Friday, September 25, 2009

Partitioning Mania

My laptop's power cord got broken (for what, the 5th time over the past half year?) so I turned it off and proceeded to play with the laptop's innards. Removed the transplanted combo drive, opened the two underside doors, played around with the HDD, the 802.11g chip and, most importantly, the 2 mismatched SO-DIMMs.

Then dad fixed the power cord. Put everything back together and proceeded to boot Linux Mint. Mint didn't start. Tried Windows 7 but it BSOD'd. Did a hard drive and RAM diagnostic and nothing came of it. Most of the BSOD's I've had over my lifetime have mainly dealt with the RAM or the GPU: as the Compaq didn't have a discrete GPU, I went for the RAM.

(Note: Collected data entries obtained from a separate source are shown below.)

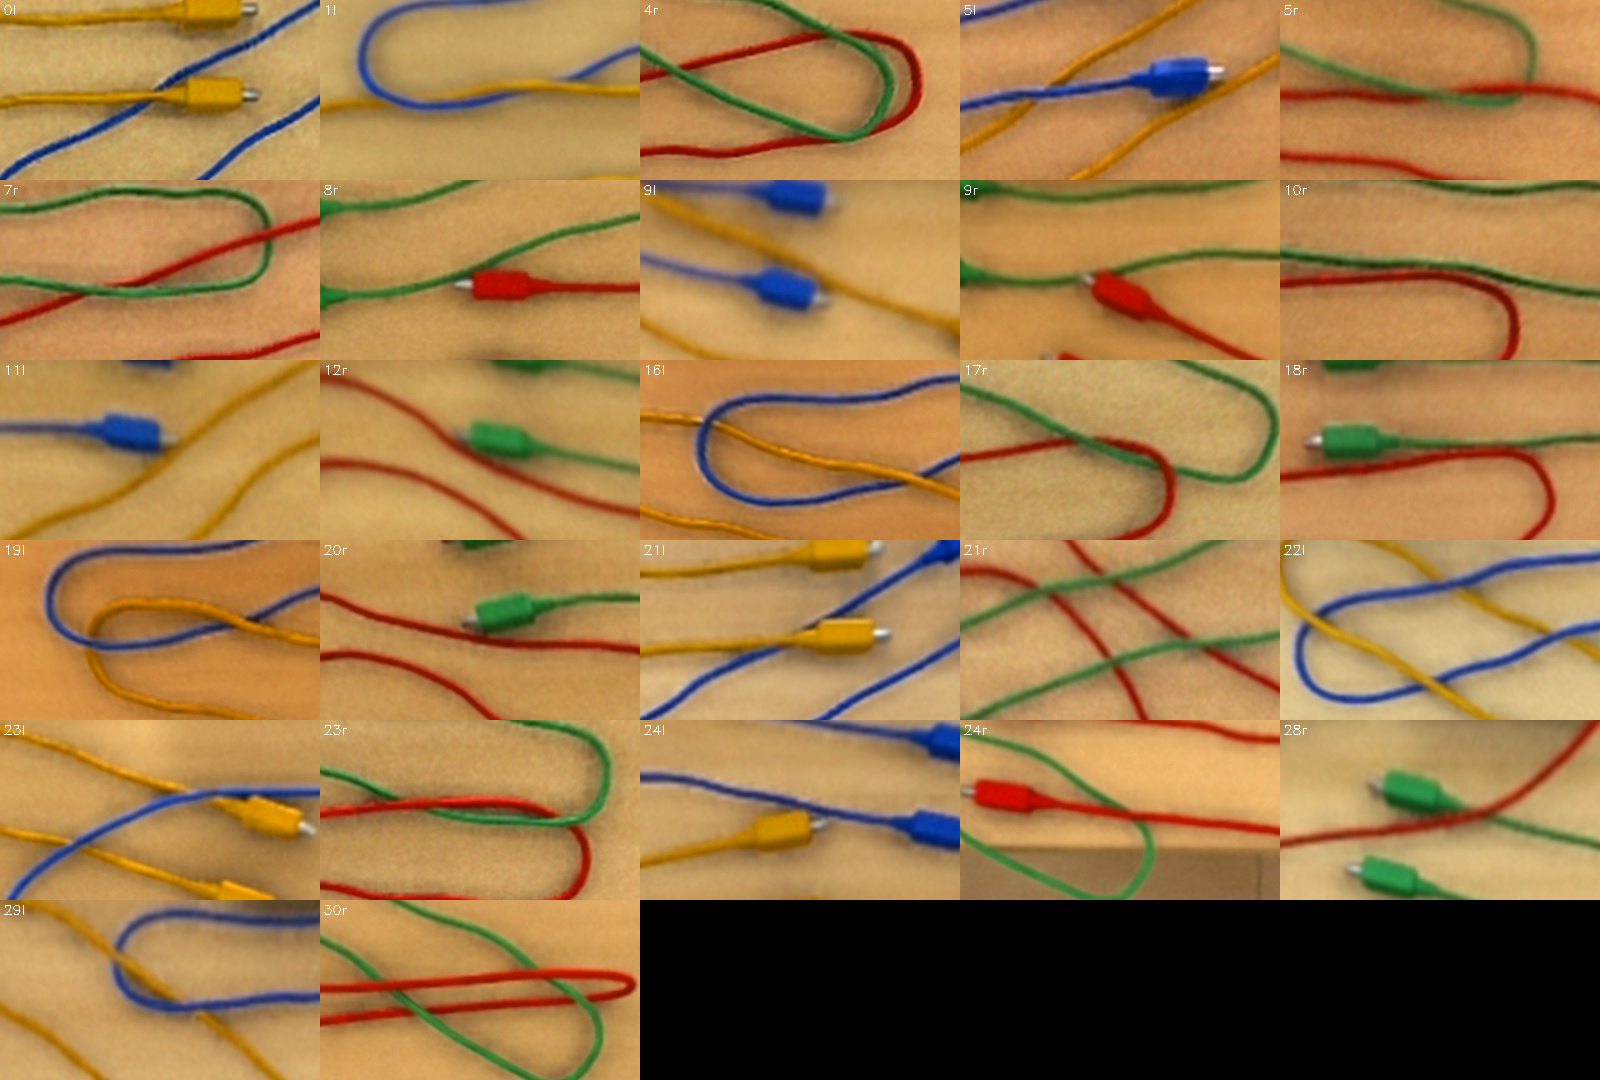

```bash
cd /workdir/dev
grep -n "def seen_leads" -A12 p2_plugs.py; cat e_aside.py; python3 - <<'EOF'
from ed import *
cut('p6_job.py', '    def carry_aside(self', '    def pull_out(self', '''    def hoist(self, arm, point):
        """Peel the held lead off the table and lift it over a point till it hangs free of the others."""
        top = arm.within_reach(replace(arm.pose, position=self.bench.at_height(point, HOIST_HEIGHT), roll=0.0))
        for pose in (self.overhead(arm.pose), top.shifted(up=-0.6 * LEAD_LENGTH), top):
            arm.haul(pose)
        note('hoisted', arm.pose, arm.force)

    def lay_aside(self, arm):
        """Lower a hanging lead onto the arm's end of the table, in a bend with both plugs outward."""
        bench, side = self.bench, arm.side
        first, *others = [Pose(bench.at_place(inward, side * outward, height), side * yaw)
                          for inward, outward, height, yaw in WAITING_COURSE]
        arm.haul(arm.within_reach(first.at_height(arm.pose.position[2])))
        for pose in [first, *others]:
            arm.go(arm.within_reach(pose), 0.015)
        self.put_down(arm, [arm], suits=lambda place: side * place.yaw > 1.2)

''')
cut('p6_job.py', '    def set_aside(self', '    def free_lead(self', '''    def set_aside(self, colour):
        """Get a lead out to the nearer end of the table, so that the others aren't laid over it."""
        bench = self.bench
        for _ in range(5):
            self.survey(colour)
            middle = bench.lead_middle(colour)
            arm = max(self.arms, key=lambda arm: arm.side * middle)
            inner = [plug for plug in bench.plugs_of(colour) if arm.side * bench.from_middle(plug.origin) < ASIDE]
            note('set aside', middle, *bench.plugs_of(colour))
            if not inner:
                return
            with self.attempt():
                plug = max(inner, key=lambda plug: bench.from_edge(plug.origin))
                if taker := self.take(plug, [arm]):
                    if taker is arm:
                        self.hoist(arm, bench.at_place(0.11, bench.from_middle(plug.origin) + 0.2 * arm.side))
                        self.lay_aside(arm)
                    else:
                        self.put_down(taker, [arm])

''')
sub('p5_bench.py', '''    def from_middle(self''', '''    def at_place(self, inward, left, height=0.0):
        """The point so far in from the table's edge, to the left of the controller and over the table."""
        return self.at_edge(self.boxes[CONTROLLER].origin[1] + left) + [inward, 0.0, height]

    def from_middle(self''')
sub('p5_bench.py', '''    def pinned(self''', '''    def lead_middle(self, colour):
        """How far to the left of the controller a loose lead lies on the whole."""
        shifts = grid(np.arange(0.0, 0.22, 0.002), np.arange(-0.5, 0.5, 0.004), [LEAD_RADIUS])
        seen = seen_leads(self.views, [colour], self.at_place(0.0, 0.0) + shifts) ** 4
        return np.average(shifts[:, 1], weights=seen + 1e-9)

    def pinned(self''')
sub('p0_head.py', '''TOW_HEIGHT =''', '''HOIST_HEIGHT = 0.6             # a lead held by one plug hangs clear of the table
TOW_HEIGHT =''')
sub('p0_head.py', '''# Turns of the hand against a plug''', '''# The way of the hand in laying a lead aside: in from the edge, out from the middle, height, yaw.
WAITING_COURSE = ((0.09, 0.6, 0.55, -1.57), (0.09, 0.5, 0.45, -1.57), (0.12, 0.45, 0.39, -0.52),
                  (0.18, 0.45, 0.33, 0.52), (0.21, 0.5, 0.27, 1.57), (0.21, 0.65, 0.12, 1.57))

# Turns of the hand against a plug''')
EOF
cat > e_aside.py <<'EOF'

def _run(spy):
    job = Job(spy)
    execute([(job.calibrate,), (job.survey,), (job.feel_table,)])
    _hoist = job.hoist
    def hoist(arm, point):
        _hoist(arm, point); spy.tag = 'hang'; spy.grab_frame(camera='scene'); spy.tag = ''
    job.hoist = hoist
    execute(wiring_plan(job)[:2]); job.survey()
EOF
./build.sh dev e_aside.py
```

512MB of Generic DDR2(400) in slot 1 and 1GB of Kingston DDR2(600) in slot 2 = didn't work.
Kingston in slot 1 and Generic in slot 2 = didn't work either.

So I tried just using 1 SO-DIMM - it works! Then I introduced the other DIMM and it's back to normal. Except that Mint works and 7 refuses to.

And that's the story of why I'm planning right now to purge my hard drive and start from the beginning.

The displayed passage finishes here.